Una sanatoria che prepara il terreno a nuovi condoni
La cosiddetta pace fiscale rappresenta un po’ una sorta di ossimoro e un po' un miraggio (come dimostra il grafico in basso).
Il grafico indica, peraltro, il percorso - davvero molto tortuoso - che il contribuente deve compiere limitatamente a (solo) due delle definizioni agevolate. Così che ne derivano, immediate, una serie di considerazioni.
La prima è che il sistema tributario italiano è talmente tanto complicato alla radice che, anche quando si vuole fare “pace”, questa si rivela un autentico ginepraio, che poi rischia di alimentare un contenzioso da condoni, già più volte originatosi con le sanatorie del passato. La conferma viene proprio dalle indicazioni delle Entrate dei giorni scorsi, riportate su queste pagine, che non risultano affatto in linea né con il dettato normativo né con la logica, finendo per escludere chi, in realtà, avrebbe pieno titolo per avvalersi della definizione agevolata. Il riferimento, in questo caso, è alle istanze di adesione e ai ricorsi presentati dal 25 ottobre scorso che, secondo le Entrate, risulterebbero ostativi alla definizione agevolata dell’articolo 2 del Dl 119 relativa agli atti di accertamento). E questo, paradossalmente, va contro gli stessi interessi erariali – volti ad ammettere alle sanatorie più soggetti possibile, visto che oramai le sanatorie ci sono - oltre che degli stessi contribuenti che avrebbero i titoli per avvalersene. Si tratta di una “piega” della fiscalità italiana che non è propria soltanto delle sanatorie, ma del sistema tributario in generale: è il fenomeno della cosiddetta «supremazia della prassi», la quale non persegue un obiettivo in particolare, se non quello di affermare la propria, di supremazia.
In sostanza, si è in presenza di un sistema alla radice complicatissimo che risulta funzionale al potere della tecnocrazia, così che questo connubio tra complicazione e tecnocrazia alimenta un vero e proprio labirinto fiscale, come già solo si può comprendere dal grafico riportato in pagina, seppure riguardante una particella davvero minima delle questioni tributarie.

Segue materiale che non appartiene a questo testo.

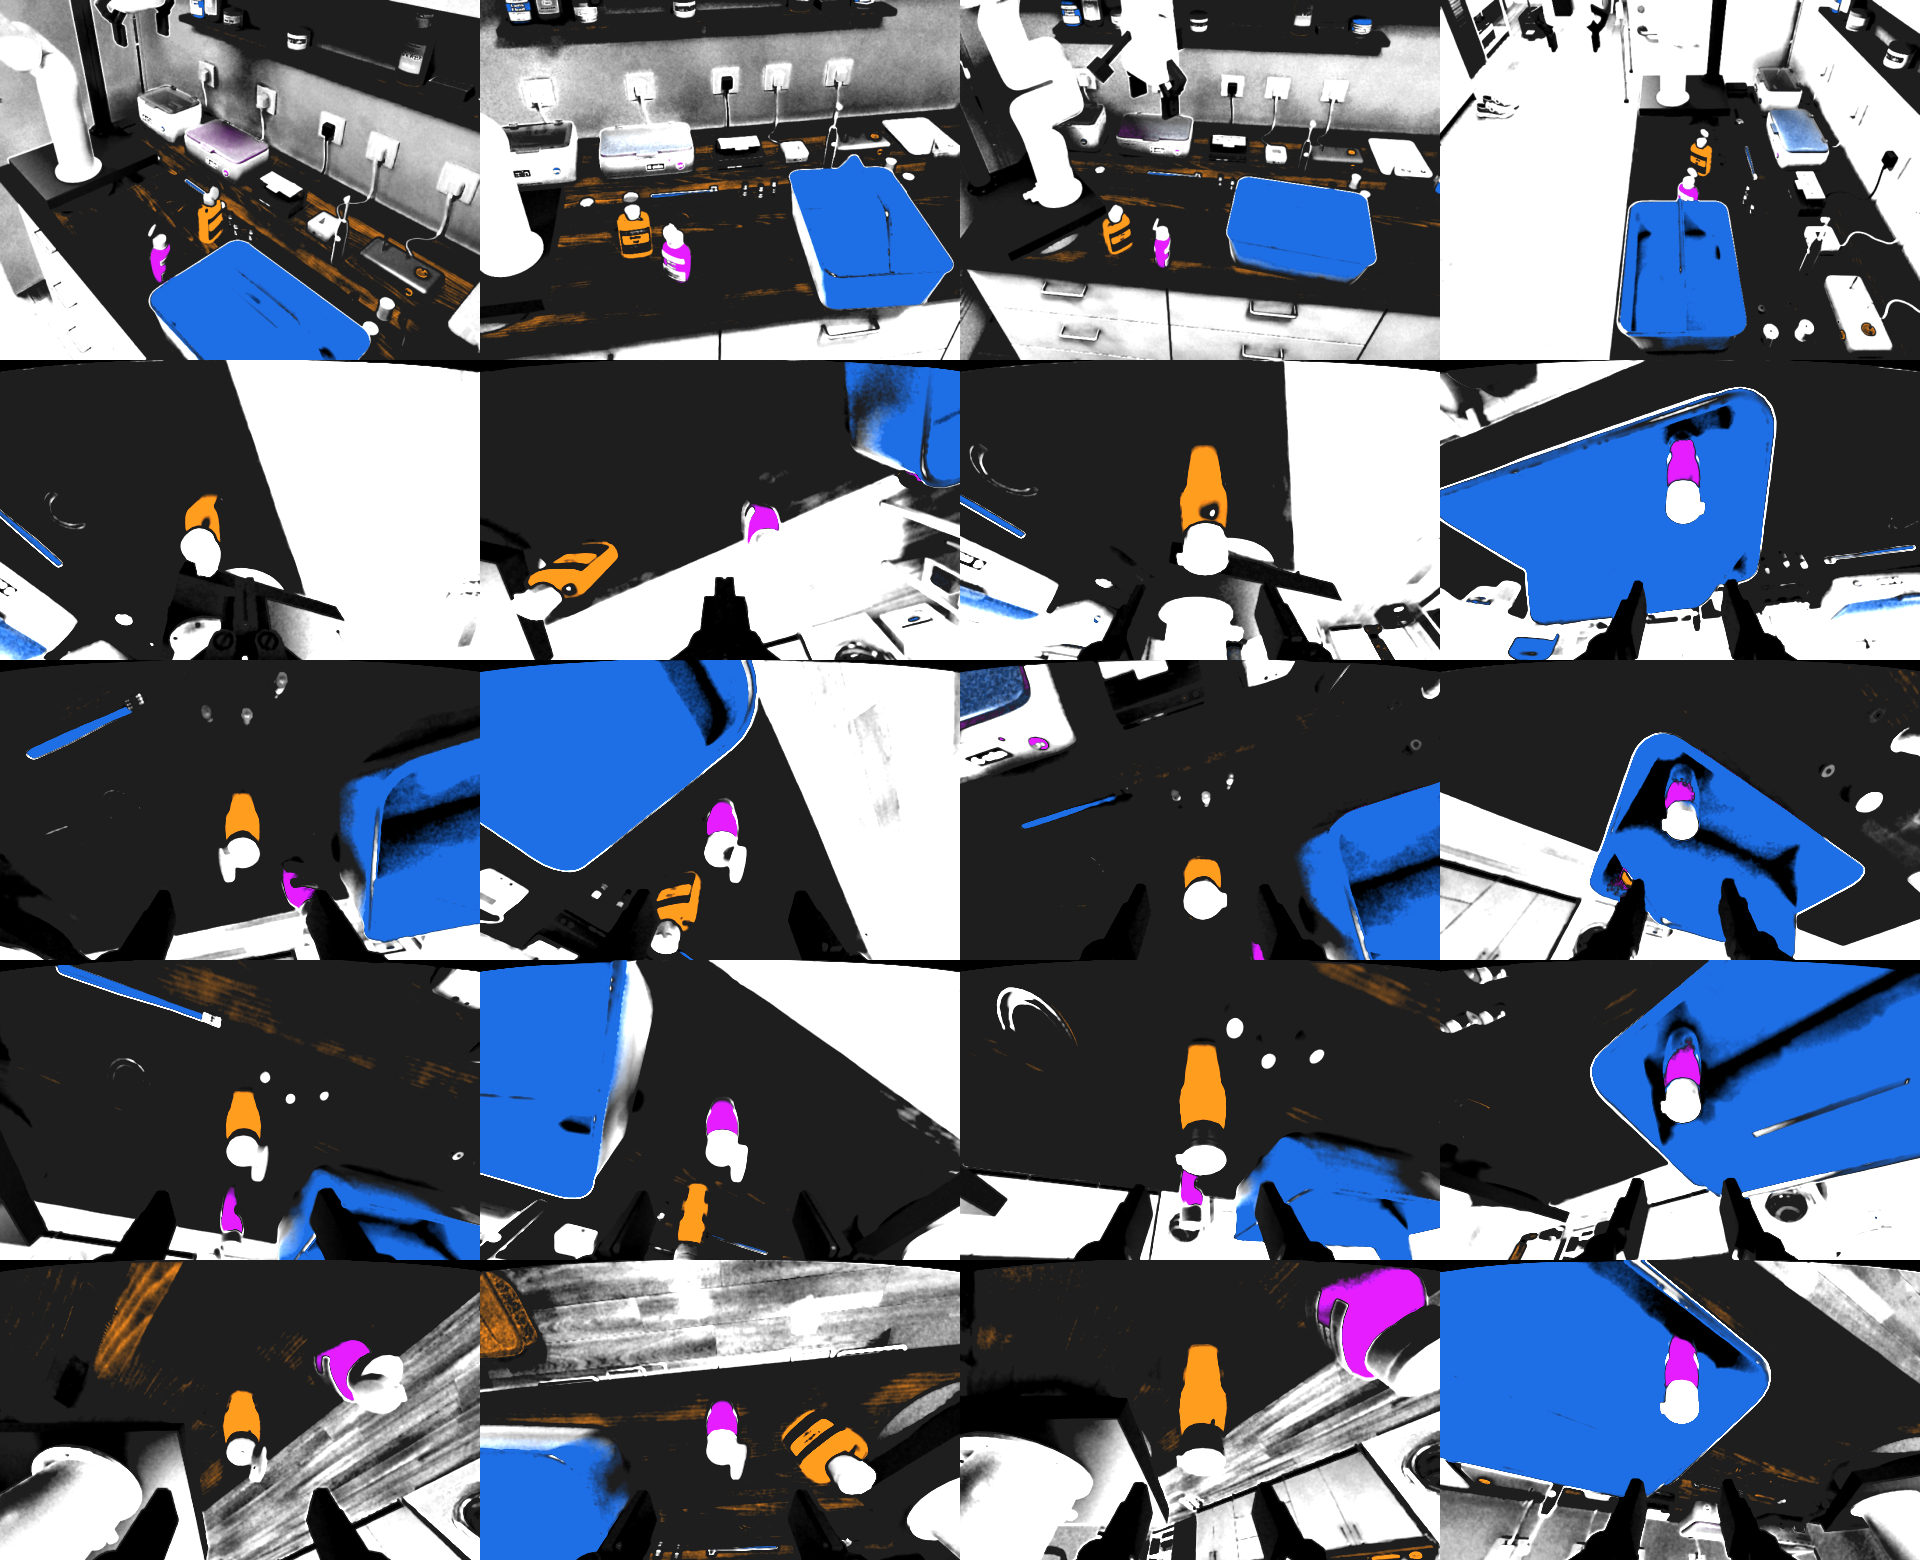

Di conseguenza occorre chiedersi se ha senso prevedere una pace fiscale (o condono o sanatoria che dir si voglia) per poi continuare, come se nulla fosse, una volta spirati i termini per queste nuove definizioni, con un sistema fiscale intricatissimo che, come tale, non può che alimentare, a cadenze cicliche, altre sanatorie o richieste di pacificazione.
Altre volte, in passato, i condoni sono stati giustificati dalla volontà – almeno nelle intenzioni – di riformare anche solamente determinate “branche” del diritto tributario (ad esempio, il contenzioso).
Questa volta, invece, non è accaduto nulla di tutto questo, se non adombrare che le sanatorie hanno come giustificazione quella di fare pagare con quello che si ha ciò che si è dichiarato ma non si è potuto (a suo tempo) pagare. Giustificazione che, per ora, peraltro, non è presente in alcun testo di legge.
Forse è scontato, ma l’augurio è che, dopo questa provvisoria pace, si abbia per davvero (e non con disposizioni di facciata) il coraggio di riformare a 360 gradi il sistema fiscale italiano.
Con un sistema tributario fondato realmente su semplificazione e certezza della pena, non ci sarebbero né appigli per la tecnocrazia né ci sarebbe bisogno di “pacificazione fiscale”.